Spot: 3D-printed Robot Dog
I came across this project online, and I was excited to find something affordable and relatively simple for someone who is new to robotics. I figured this would be a great foundation to understanding and implementing controls, gaits, and other features such as speech or facial recognition. My friend Reed and I committed a few weekends to creating this robot, and we are now learning how to program Spot to walk.
Getting Started
We decided to use the design from the Instructables website because this was our first robot, and it was important to understand proper design choices. For example, dual servo links provide structural stability, and the compact nature of the legs allows for maximum torque. As an electrical engineer, I learned a lot about robot mechanics and design.
The tutorial included STL files for 3D printing. However, the robot is designed to use 8x19x7mm ball bearings and have a laser cut acrylic sheet. Because we wanted a fully 3D printed dog, the ball bearings at that size were quite expensive, and the tutorial only provided the STL files, we decided to recreate the design in Autodesk Fusion 360 to have more control over parts and future changes.
3D printing
Spot was printed in PLA and Amphora, which has the strength of ABS and the safety of PLA. I have an Ultimaker Original +, and Reed has an Anet A8. It was a challenge getting the first few layers on my printer looking decent. I believe the glass bed creates a lot of edge curling. Even when using masking tape on the bed, I was still having heating issues. Additionally, the speed on the first layer of the body was extremely slow to be able to print the screw holes successfully.
The biggest challenge to assembling Spot was removing the support debris from the printed parts.
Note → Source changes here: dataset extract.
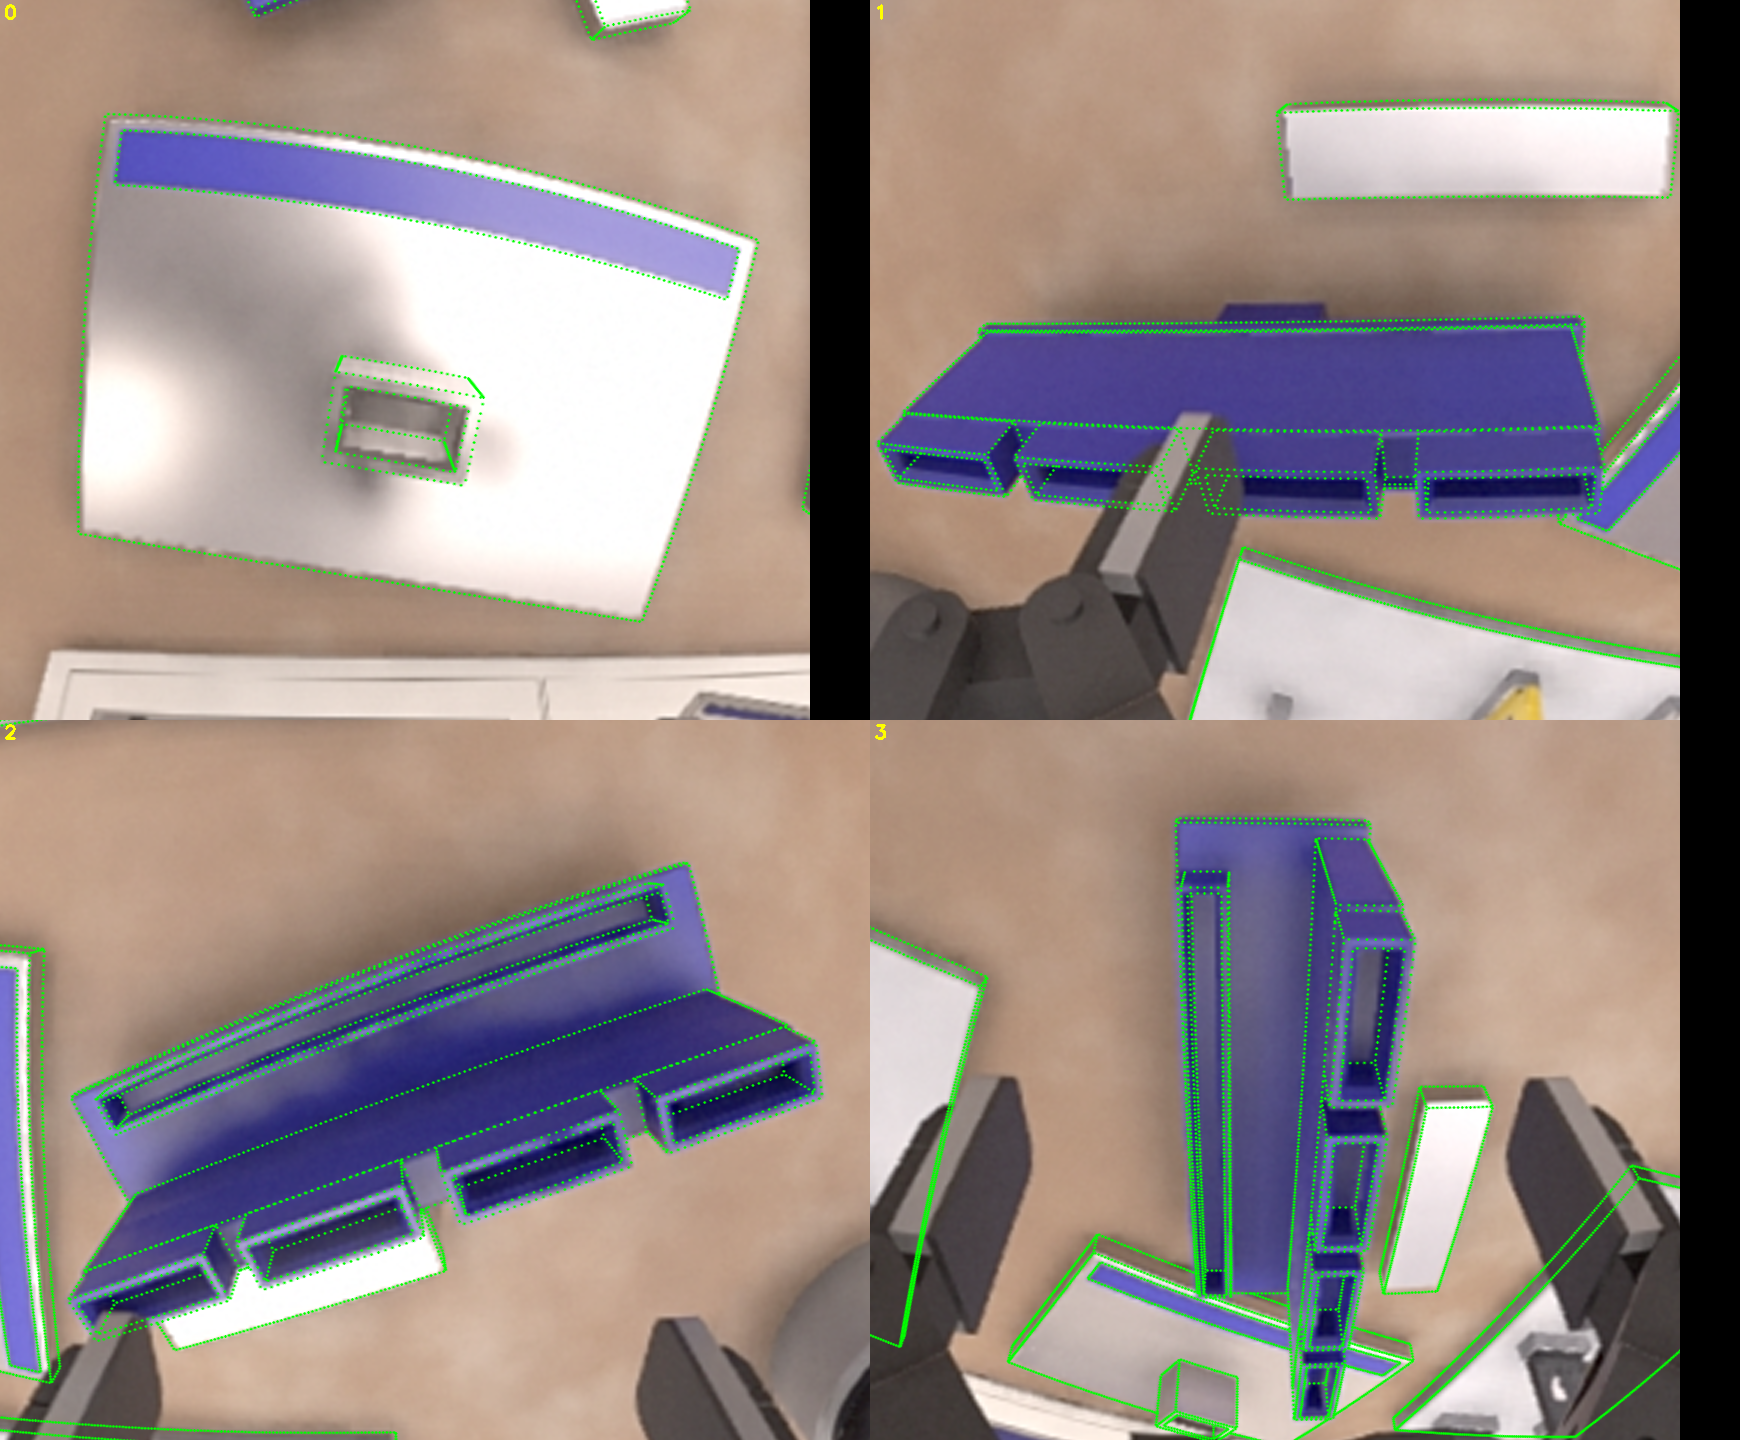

Reed’s printer created supports for the knee and elbow brackets, and they were surprisingly stuck to the part.
I also painted Spot because the printed base looked a little rough.
Recreating Spot in CAD
Reed added most of the parts and also taught me how to use Autodesk Fusion 360. We changed the ball bearings to 8x22x7mm, created the base with four supports printed directly to the base, and made Spot’s body slightly smaller so it could be 3D printed on an 8x8x8 in. printer. Additionally, we changed how the legs were assembled in order to be able to screw the elbow servo horns to the servo.
Assembly pictures
All put together
Spot is put together. The servos are initialized to a resting position. When we tried the provided walking gait, his feet kept slipping, so we’ve sprayed liquid rubber on his feet to hopefully provide more friction.
Walking- Current State of Spot
The code from the Instructables used inverse kinematics to explicitly calculated the servo angles when given a position. This is not very accurate for bigger movements, and the walking gait implies two arms, not three.
I would like to try to implement a fuzzy solution for more complex systems. I am first trying to implement this in MATLAB before applying it to Spot.
EEG Brain Wave Circuit
Another project that I’ve been working on is a real time EEG Brain Wave reader and processor. In the future, I would like to connect this project to Spot, such as having Spot walk over to comfort someone if their anxiety levels are higher than normal. I found an inexpensive EEG circuit design on Instructables. This circuit has three electrodes. I thought it would be a good introduction into learning about biosignals and real time processing.
Analog Circuit
For the analog circuit, I used the design found in the Instructables. This involves creating a circuit with an instrumentation amplifier to take in the voltage differences across the scalp, and various filters to focus on the EEG frequencies and filter out 60Hz interference. Specifically, the circuit has two 60Hz notch filters, a two pole 7 Hz high pass filter, a two pole 31 Hz low pass filter, and an extra high pass filter for controlling the gain.
Digital Design
Where I wanted to be creative was in the digital processing of this. For adaptability, real time processing, parallel ability, and large I/O compatibility, I wanted to try this project using an FPGA to process the real time data. It’s kind of overkill for one signal, but it’s a good project to better understand FPGAs, real time processing, and versatility in design. In the future, I’d like to be able to input and process multiple signals simultaneously to understand more complex emotions.
I’m using a DE10 Nano FPGA from Terasic. I chose this because of the extensive documentation (for FPGAs) and it’s relatively low cost. Currently, I’m learning how to use Quartus (instead of Vivado) to program FPGAs.
Current Status
I’m waiting for the DE10 Nano to arrive. In the meantime, I’m testing the output voltage to ensure the voltage doesn’t exceed 1V before plugging it in to my computer via a 3mm audio cable.